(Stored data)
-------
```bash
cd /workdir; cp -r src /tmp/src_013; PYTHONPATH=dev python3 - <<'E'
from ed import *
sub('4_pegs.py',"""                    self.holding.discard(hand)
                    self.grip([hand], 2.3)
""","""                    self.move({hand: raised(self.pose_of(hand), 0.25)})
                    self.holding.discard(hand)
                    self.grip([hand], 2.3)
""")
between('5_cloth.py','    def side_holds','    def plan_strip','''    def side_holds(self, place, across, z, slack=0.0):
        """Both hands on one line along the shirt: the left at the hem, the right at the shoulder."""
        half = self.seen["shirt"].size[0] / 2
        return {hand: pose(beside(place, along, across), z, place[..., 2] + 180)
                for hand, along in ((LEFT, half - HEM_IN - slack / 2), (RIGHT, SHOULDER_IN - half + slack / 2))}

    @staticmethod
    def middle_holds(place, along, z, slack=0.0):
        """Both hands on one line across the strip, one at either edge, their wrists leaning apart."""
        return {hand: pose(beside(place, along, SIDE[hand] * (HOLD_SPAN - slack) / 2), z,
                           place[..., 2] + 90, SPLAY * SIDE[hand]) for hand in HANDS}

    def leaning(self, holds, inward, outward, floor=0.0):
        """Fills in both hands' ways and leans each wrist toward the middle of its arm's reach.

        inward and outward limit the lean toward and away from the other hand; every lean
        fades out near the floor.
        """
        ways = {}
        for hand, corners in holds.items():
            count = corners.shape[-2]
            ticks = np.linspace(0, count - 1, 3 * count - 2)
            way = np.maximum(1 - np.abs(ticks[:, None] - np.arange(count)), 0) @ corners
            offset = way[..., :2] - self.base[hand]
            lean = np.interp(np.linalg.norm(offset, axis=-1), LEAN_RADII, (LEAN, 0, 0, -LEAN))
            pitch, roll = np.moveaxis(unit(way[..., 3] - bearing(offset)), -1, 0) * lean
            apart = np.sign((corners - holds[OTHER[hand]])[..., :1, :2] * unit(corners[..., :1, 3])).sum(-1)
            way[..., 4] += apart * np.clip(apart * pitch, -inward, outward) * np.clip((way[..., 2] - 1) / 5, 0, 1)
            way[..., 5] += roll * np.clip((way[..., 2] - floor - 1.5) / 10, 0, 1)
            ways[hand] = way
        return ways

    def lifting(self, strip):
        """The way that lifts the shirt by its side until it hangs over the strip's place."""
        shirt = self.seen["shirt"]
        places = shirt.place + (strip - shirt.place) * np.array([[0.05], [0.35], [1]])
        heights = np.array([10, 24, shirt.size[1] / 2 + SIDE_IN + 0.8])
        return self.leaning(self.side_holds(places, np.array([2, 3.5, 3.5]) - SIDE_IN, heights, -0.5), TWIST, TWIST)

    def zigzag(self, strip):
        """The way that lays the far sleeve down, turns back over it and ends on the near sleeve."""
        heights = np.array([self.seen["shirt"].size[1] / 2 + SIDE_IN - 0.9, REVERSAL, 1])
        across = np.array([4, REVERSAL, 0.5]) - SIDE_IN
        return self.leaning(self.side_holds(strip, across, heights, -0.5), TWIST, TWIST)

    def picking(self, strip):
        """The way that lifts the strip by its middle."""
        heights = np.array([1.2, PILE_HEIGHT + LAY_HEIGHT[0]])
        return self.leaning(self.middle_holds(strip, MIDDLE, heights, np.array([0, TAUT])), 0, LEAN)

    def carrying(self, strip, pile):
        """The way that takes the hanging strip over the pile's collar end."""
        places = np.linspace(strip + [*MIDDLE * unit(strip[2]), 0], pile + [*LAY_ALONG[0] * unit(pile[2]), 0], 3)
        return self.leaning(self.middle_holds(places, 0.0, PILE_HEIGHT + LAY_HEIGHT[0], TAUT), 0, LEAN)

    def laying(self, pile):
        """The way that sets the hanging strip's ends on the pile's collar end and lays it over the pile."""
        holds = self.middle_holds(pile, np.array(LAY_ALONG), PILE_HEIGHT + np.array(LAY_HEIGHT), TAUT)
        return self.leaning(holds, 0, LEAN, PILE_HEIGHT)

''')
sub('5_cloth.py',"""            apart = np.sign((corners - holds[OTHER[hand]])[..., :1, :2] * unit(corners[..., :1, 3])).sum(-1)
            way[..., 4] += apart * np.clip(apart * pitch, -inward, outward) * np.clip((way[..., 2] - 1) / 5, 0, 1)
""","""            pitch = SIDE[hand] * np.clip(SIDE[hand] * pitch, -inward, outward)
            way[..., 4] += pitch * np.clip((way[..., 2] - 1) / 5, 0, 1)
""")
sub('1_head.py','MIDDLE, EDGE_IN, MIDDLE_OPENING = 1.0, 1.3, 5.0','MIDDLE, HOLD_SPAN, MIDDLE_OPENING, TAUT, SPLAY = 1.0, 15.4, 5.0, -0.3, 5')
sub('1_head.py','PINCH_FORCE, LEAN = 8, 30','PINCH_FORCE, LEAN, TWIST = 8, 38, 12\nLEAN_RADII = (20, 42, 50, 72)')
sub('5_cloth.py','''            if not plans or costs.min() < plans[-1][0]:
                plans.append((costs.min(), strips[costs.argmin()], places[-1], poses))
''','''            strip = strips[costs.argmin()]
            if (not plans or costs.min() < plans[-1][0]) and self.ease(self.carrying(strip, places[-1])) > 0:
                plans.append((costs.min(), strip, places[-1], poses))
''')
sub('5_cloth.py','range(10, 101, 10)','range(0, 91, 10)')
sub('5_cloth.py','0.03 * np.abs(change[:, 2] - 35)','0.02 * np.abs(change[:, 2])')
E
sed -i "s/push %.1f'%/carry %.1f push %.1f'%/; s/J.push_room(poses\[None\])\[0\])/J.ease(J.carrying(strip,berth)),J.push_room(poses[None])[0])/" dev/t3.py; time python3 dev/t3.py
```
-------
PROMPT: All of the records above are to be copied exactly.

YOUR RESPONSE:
```bash
cd /workdir; cp -r src /tmp/src_013; PYTHONPATH=dev python3 - <<'E'
from ed import *
sub('4_pegs.py',"""                    self.holding.discard(hand)
                    self.grip([hand], 2.3)
""","""                    self.move({hand: raised(self.pose_of(hand), 0.25)})
                    self.holding.discard(hand)
                    self.grip([hand], 2.3)
""")
between('5_cloth.py','    def side_holds','    def plan_strip','''    def side_holds(self, place, across, z, slack=0.0):
        """Both hands on one line along the shirt: the left at the hem, the right at the shoulder."""
        half = self.seen["shirt"].size[0] / 2
        return {hand: pose(beside(place, along, across), z, place[..., 2] + 180)
                for hand, along in ((LEFT, half - HEM_IN - slack / 2), (RIGHT, SHOULDER_IN - half + slack / 2))}

    @staticmethod
    def middle_holds(place, along, z, slack=0.0):
        """Both hands on one line across the strip, one at either edge, their wrists leaning apart."""
        return {hand: pose(beside(place, along, SIDE[hand] * (HOLD_SPAN - slack) / 2), z,
                           place[..., 2] + 90, SPLAY * SIDE[hand]) for hand in HANDS}

    def leaning(self, holds, inward, outward, floor=0.0):
        """Fills in both hands' ways and leans each wrist toward the middle of its arm's reach.

        inward and outward limit the lean toward and away from the other hand; every lean
        fades out near the floor.
        """
        ways = {}
        for hand, corners in holds.items():
            count = corners.shape[-2]
            ticks = np.linspace(0, count - 1, 3 * count - 2)
            way = np.maximum(1 - np.abs(ticks[:, None] - np.arange(count)), 0) @ corners
            offset = way[..., :2] - self.base[hand]
            lean = np.interp(np.linalg.norm(offset, axis=-1), LEAN_RADII, (LEAN, 0, 0, -LEAN))
            pitch, roll = np.moveaxis(unit(way[..., 3] - bearing(offset)), -1, 0) * lean
            apart = np.sign((corners - holds[OTHER[hand]])[..., :1, :2] * unit(corners[..., :1, 3])).sum(-1)
            way[..., 4] += apart * np.clip(apart * pitch, -inward, outward) * np.clip((way[..., 2] - 1) / 5, 0, 1)
            way[..., 5] += roll * np.clip((way[..., 2] - floor - 1.5) / 10, 0, 1)
            ways[hand] = way
        return ways

    def lifting(self, strip):
        """The way that lifts the shirt by its side until it hangs over the strip's place."""
        shirt = self.seen["shirt"]
        places = shirt.place + (strip - shirt.place) * np.array([[0.05], [0.35], [1]])
        heights = np.array([10, 24, shirt.size[1] / 2 + SIDE_IN + 0.8])
        return self.leaning(self.side_holds(places, np.array([2, 3.5, 3.5]) - SIDE_IN, heights, -0.5), TWIST, TWIST)

    def zigzag(self, strip):
        """The way that lays the far sleeve down, turns back over it and ends on the near sleeve."""
        heights = np.array([self.seen["shirt"].size[1] / 2 + SIDE_IN - 0.9, REVERSAL, 1])
        across = np.array([4, REVERSAL, 0.5]) - SIDE_IN
        return self.leaning(self.side_holds(strip, across, heights, -0.5), TWIST, TWIST)

    def picking(self, strip):
        """The way that lifts the strip by its middle."""
        heights = np.array([1.2, PILE_HEIGHT + LAY_HEIGHT[0]])
        return self.leaning(self.middle_holds(strip, MIDDLE, heights, np.array([0, TAUT])), 0, LEAN)

    def carrying(self, strip, pile):
        """The way that takes the hanging strip over the pile's collar end."""
        places = np.linspace(strip + [*MIDDLE * unit(strip[2]), 0], pile + [*LAY_ALONG[0] * unit(pile[2]), 0], 3)
        return self.leaning(self.middle_holds(places, 0.0, PILE_HEIGHT + LAY_HEIGHT[0], TAUT), 0, LEAN)

    def laying(self, pile):
        """The way that sets the hanging strip's ends on the pile's collar end and lays it over the pile."""
        holds = self.middle_holds(pile, np.array(LAY_ALONG), PILE_HEIGHT + np.array(LAY_HEIGHT), TAUT)
        return self.leaning(holds, 0, LEAN, PILE_HEIGHT)

''')
sub('5_cloth.py',"""            apart = np.sign((corners - holds[OTHER[hand]])[..., :1, :2] * unit(corners[..., :1, 3])).sum(-1)
            way[..., 4] += apart * np.clip(apart * pitch, -inward, outward) * np.clip((way[..., 2] - 1) / 5, 0, 1)
""","""            pitch = SIDE[hand] * np.clip(SIDE[hand] * pitch, -inward, outward)
            way[..., 4] += pitch * np.clip((way[..., 2] - 1) / 5, 0, 1)
""")
sub('1_head.py','MIDDLE, EDGE_IN, MIDDLE_OPENING = 1.0, 1.3, 5.0','MIDDLE, HOLD_SPAN, MIDDLE_OPENING, TAUT, SPLAY = 1.0, 15.4, 5.0, -0.3, 5')
sub('1_head.py','PINCH_FORCE, LEAN = 8, 30','PINCH_FORCE, LEAN, TWIST = 8, 38, 12\nLEAN_RADII = (20, 42, 50, 72)')
sub('5_cloth.py','''            if not plans or costs.min() < plans[-1][0]:
                plans.append((costs.min(), strips[costs.argmin()], places[-1], poses))
''','''            strip = strips[costs.argmin()]
            if (not plans or costs.min() < plans[-1][0]) and self.ease(self.carrying(strip, places[-1])) > 0:
                plans.append((costs.min(), strip, places[-1], poses))
''')
sub('5_cloth.py','range(10, 101, 10)','range(0, 91, 10)')
sub('5_cloth.py','0.03 * np.abs(change[:, 2] - 35)','0.02 * np.abs(change[:, 2])')
E
sed -i "s/push %.1f'%/carry %.1f push %.1f'%/; s/J.push_room(poses\[None\])\[0\])/J.ease(J.carrying(strip,berth)),J.push_room(poses[None])[0])/" dev/t3.py; time python3 dev/t3.py
```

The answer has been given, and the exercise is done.